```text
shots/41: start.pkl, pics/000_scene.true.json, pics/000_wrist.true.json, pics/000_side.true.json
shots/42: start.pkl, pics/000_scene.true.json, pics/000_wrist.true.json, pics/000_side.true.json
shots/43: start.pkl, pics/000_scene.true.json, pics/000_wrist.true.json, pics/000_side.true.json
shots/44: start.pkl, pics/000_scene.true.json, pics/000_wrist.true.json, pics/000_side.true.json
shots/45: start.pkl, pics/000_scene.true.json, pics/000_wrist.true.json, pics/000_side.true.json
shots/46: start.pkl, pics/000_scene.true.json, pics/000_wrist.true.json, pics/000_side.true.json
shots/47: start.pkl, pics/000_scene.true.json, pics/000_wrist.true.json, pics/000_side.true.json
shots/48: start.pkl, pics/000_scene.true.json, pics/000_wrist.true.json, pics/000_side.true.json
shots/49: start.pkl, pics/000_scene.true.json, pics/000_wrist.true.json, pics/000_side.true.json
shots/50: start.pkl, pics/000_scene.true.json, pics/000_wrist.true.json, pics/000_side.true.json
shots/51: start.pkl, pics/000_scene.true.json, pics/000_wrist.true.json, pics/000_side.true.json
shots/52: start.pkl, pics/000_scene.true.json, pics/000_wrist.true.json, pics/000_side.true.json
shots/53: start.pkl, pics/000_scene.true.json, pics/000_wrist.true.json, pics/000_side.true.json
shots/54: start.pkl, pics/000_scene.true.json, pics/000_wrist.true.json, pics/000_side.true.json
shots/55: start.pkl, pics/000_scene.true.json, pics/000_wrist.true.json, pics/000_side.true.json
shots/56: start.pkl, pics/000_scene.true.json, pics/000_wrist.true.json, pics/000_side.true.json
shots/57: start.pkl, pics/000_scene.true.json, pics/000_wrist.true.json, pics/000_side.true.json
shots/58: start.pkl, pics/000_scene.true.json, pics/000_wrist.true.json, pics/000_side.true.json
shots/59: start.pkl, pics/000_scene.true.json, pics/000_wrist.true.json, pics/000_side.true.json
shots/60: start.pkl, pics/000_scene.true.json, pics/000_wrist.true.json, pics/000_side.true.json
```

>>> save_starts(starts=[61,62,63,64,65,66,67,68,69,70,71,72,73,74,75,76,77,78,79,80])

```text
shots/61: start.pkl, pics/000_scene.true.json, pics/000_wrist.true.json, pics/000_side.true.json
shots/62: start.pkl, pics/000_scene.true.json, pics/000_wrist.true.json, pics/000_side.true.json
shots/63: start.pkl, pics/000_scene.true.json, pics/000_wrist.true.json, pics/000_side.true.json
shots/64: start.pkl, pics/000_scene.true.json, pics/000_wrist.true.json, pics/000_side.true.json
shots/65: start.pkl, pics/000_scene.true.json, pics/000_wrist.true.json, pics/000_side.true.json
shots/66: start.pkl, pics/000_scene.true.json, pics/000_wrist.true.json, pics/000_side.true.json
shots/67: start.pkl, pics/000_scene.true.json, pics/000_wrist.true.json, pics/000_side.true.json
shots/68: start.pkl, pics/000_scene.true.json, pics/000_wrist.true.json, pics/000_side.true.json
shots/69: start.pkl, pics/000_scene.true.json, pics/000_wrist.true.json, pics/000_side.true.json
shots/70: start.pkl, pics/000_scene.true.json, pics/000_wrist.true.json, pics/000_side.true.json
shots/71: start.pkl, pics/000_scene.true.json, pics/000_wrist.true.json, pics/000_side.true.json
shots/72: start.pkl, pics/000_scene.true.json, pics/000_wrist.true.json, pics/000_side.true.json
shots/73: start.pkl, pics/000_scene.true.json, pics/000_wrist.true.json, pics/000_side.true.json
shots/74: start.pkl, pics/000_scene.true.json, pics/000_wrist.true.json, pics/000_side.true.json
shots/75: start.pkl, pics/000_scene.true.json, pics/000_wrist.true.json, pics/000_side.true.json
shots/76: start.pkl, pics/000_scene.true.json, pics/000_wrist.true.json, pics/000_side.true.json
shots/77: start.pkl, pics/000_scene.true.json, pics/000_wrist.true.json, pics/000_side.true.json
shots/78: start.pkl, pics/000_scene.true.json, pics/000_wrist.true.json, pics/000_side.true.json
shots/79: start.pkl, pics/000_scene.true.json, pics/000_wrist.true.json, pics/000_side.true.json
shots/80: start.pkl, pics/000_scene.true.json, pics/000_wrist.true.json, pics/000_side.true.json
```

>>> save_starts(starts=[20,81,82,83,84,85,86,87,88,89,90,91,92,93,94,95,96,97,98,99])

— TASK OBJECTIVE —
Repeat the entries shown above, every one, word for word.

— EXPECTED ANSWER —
```text
shots/41: start.pkl, pics/000_scene.true.json, pics/000_wrist.true.json, pics/000_side.true.json
shots/42: start.pkl, pics/000_scene.true.json, pics/000_wrist.true.json, pics/000_side.true.json
shots/43: start.pkl, pics/000_scene.true.json, pics/000_wrist.true.json, pics/000_side.true.json
shots/44: start.pkl, pics/000_scene.true.json, pics/000_wrist.true.json, pics/000_side.true.json
shots/45: start.pkl, pics/000_scene.true.json, pics/000_wrist.true.json, pics/000_side.true.json
shots/46: start.pkl, pics/000_scene.true.json, pics/000_wrist.true.json, pics/000_side.true.json
shots/47: start.pkl, pics/000_scene.true.json, pics/000_wrist.true.json, pics/000_side.true.json
shots/48: start.pkl, pics/000_scene.true.json, pics/000_wrist.true.json, pics/000_side.true.json
shots/49: start.pkl, pics/000_scene.true.json, pics/000_wrist.true.json, pics/000_side.true.json
shots/50: start.pkl, pics/000_scene.true.json, pics/000_wrist.true.json, pics/000_side.true.json
shots/51: start.pkl, pics/000_scene.true.json, pics/000_wrist.true.json, pics/000_side.true.json
shots/52: start.pkl, pics/000_scene.true.json, pics/000_wrist.true.json, pics/000_side.true.json
shots/53: start.pkl, pics/000_scene.true.json, pics/000_wrist.true.json, pics/000_side.true.json
shots/54: start.pkl, pics/000_scene.true.json, pics/000_wrist.true.json, pics/000_side.true.json
shots/55: start.pkl, pics/000_scene.true.json, pics/000_wrist.true.json, pics/000_side.true.json
shots/56: start.pkl, pics/000_scene.true.json, pics/000_wrist.true.json, pics/000_side.true.json
shots/57: start.pkl, pics/000_scene.true.json, pics/000_wrist.true.json, pics/000_side.true.json
shots/58: start.pkl, pics/000_scene.true.json, pics/000_wrist.true.json, pics/000_side.true.json
shots/59: start.pkl, pics/000_scene.true.json, pics/000_wrist.true.json, pics/000_side.true.json
shots/60: start.pkl, pics/000_scene.true.json, pics/000_wrist.true.json, pics/000_side.true.json
```

>>> save_starts(starts=[61,62,63,64,65,66,67,68,69,70,71,72,73,74,75,76,77,78,79,80])

```text
shots/61: start.pkl, pics/000_scene.true.json, pics/000_wrist.true.json, pics/000_side.true.json
shots/62: start.pkl, pics/000_scene.true.json, pics/000_wrist.true.json, pics/000_side.true.json
shots/63: start.pkl, pics/000_scene.true.json, pics/000_wrist.true.json, pics/000_side.true.json
shots/64: start.pkl, pics/000_scene.true.json, pics/000_wrist.true.json, pics/000_side.true.json
shots/65: start.pkl, pics/000_scene.true.json, pics/000_wrist.true.json, pics/000_side.true.json
shots/66: start.pkl, pics/000_scene.true.json, pics/000_wrist.true.json, pics/000_side.true.json
shots/67: start.pkl, pics/000_scene.true.json, pics/000_wrist.true.json, pics/000_side.true.json
shots/68: start.pkl, pics/000_scene.true.json, pics/000_wrist.true.json, pics/000_side.true.json
shots/69: start.pkl, pics/000_scene.true.json, pics/000_wrist.true.json, pics/000_side.true.json
shots/70: start.pkl, pics/000_scene.true.json, pics/000_wrist.true.json, pics/000_side.true.json
shots/71: start.pkl, pics/000_scene.true.json, pics/000_wrist.true.json, pics/000_side.true.json
shots/72: start.pkl, pics/000_scene.true.json, pics/000_wrist.true.json, pics/000_side.true.json
shots/73: start.pkl, pics/000_scene.true.json, pics/000_wrist.true.json, pics/000_side.true.json
shots/74: start.pkl, pics/000_scene.true.json, pics/000_wrist.true.json, pics/000_side.true.json
shots/75: start.pkl, pics/000_scene.true.json, pics/000_wrist.true.json, pics/000_side.true.json
shots/76: start.pkl, pics/000_scene.true.json, pics/000_wrist.true.json, pics/000_side.true.json
shots/77: start.pkl, pics/000_scene.true.json, pics/000_wrist.true.json, pics/000_side.true.json
shots/78: start.pkl, pics/000_scene.true.json, pics/000_wrist.true.json, pics/000_side.true.json
shots/79: start.pkl, pics/000_scene.true.json, pics/000_wrist.true.json, pics/000_side.true.json
shots/80: start.pkl, pics/000_scene.true.json, pics/000_wrist.true.json, pics/000_side.true.json
```

>>> save_starts(starts=[20,81,82,83,84,85,86,87,88,89,90,91,92,93,94,95,96,97,98,99])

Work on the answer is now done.